Не раз я, сдерживая волнение, намекал ей на то, что, сойдясь со мной, ей не следовало бы искать еще случайных любовников, но говорил это так туманно, что вряд-ли она понимала меня как следует. И Фрося попрежнему каждый праздник уходила со двора, а я, привязываясь к ней все больше и больше, доходил де отчаяния, до бешенства, но сдерживался и молчал, чувствуя, что не имею права требовать от нее того, чего мне хотелось. Наоборот, я старался обмануть себя, смягчить остроту чувства, и по субботам уходил из дому раньше Фроси, а когда она приходила,
Однажды какая-то работа заставила меня быть дома в то время, когда Фрося собиралась уйти со двора.
Затаив дыхание, я прислушивался к шуршанию ее платья, к плеску воды; по звуку определял каждое ее движение, отчетливо, остро сознавал, что сейчас Фрося кончит свой туалет и уедет к кому то другому, который ей будет так же, мил, как и я, и все почему-то надеялся, что этого не случится. А когда дверь ее комнаты хлопнула и знакомые шаги стали удаляться, клубок слез подступил к горлу, я закусил до крови губы, чтобы не разрыдаться, и выбежал на улицу, мимо Фроси, не глядя на нее, боясь остановиться и заговорить с ней.
Через час я уже сидел с двумя товарищами в веселом ресторанчике, но злое обидное чувство все еще не оставляло меня.

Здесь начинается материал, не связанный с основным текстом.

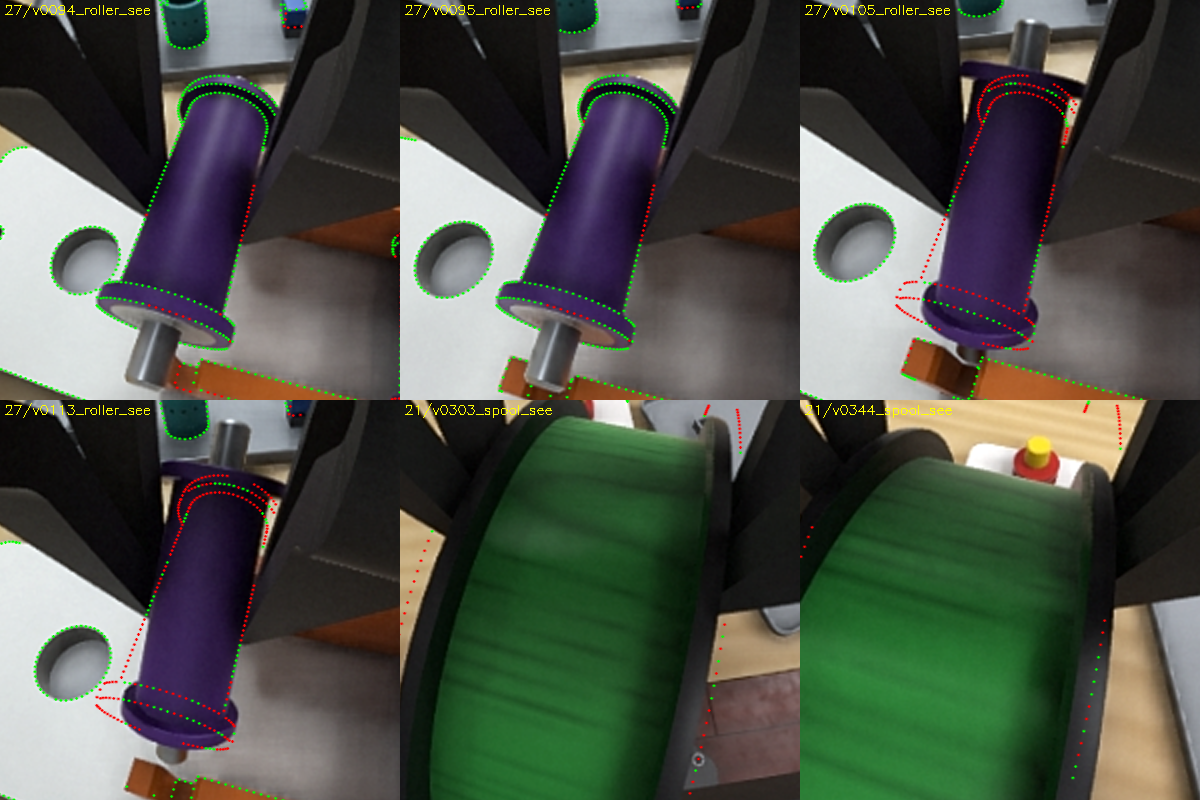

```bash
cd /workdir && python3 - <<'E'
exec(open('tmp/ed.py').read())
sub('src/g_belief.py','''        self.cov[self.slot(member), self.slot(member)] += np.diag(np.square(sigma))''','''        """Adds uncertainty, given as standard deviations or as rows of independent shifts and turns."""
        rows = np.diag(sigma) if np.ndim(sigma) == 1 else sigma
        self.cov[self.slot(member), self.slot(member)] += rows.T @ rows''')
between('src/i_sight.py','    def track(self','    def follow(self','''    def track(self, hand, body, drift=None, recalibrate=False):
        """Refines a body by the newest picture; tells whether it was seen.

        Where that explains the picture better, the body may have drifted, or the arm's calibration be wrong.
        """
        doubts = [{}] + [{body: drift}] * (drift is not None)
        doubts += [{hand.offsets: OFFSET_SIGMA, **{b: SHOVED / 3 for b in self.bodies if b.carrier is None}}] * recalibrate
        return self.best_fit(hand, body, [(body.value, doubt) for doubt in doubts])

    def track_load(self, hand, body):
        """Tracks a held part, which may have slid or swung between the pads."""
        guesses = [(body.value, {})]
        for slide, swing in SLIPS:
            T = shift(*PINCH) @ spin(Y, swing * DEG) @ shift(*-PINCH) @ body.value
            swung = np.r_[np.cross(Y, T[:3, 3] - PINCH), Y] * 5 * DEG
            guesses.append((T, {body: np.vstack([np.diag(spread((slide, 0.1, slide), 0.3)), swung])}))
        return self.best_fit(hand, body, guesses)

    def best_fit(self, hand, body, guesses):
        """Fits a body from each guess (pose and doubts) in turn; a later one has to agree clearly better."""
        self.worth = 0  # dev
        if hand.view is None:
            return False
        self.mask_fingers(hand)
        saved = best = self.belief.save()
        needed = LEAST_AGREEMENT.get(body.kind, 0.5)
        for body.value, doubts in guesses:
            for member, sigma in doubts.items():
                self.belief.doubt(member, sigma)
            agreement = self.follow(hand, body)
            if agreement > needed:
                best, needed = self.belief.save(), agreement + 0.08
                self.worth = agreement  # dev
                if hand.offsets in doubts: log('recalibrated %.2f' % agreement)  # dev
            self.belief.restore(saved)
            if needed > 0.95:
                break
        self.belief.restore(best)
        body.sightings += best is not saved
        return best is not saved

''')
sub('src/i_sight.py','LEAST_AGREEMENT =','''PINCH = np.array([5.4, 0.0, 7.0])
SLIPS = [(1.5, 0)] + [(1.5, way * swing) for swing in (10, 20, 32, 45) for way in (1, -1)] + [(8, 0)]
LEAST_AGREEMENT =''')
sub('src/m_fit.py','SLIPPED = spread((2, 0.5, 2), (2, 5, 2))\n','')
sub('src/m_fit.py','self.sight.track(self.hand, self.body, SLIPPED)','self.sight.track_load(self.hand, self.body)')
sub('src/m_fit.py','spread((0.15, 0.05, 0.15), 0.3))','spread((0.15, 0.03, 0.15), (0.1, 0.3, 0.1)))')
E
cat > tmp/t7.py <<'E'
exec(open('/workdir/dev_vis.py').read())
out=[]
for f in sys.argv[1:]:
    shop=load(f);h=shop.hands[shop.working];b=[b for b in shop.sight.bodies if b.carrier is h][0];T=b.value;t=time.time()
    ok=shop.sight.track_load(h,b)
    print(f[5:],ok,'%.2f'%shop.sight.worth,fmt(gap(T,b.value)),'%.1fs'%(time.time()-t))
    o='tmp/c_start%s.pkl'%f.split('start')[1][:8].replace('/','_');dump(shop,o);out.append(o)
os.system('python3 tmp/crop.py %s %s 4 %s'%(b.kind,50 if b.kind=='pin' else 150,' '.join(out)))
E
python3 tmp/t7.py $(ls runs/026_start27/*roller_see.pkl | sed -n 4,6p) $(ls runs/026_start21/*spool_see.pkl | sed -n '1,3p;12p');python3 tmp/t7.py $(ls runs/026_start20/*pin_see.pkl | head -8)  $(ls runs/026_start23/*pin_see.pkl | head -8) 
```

Рядом с нами сидели за столиком две нарумяненные девицы и томительно, скучно тянули по глотку пиво. Они охотно пересели к нам, стали пить водку, с жадностью есть горячий ужин, а когда наелись, повеселели, стали рассказывать скверные анекдоты и звать к себе. Я много пил и старался найти в этих девицах сходные с Фросей черты, и чем больше находил их, тем становился спокойнее и довольней.
— „Такая-же проститутка, как эти, думал я о Фросе, — только немного моложе и красивей, да еще не попалась, а эти уже желтобилетные. Вероятно, со своими кавалерами также скверно и неумно острит и также напрашивается на ужины. Все они одним миром мазаны“...
Я сознательно клеветал на свою любовницу, но чувствовал, что эта клевета успокаивает меня, что самая возможность таких предположений уменьшает мое болезненное состояние и продолжал мысленно взводить на Фросю одно предположение хуже и грязнее другого.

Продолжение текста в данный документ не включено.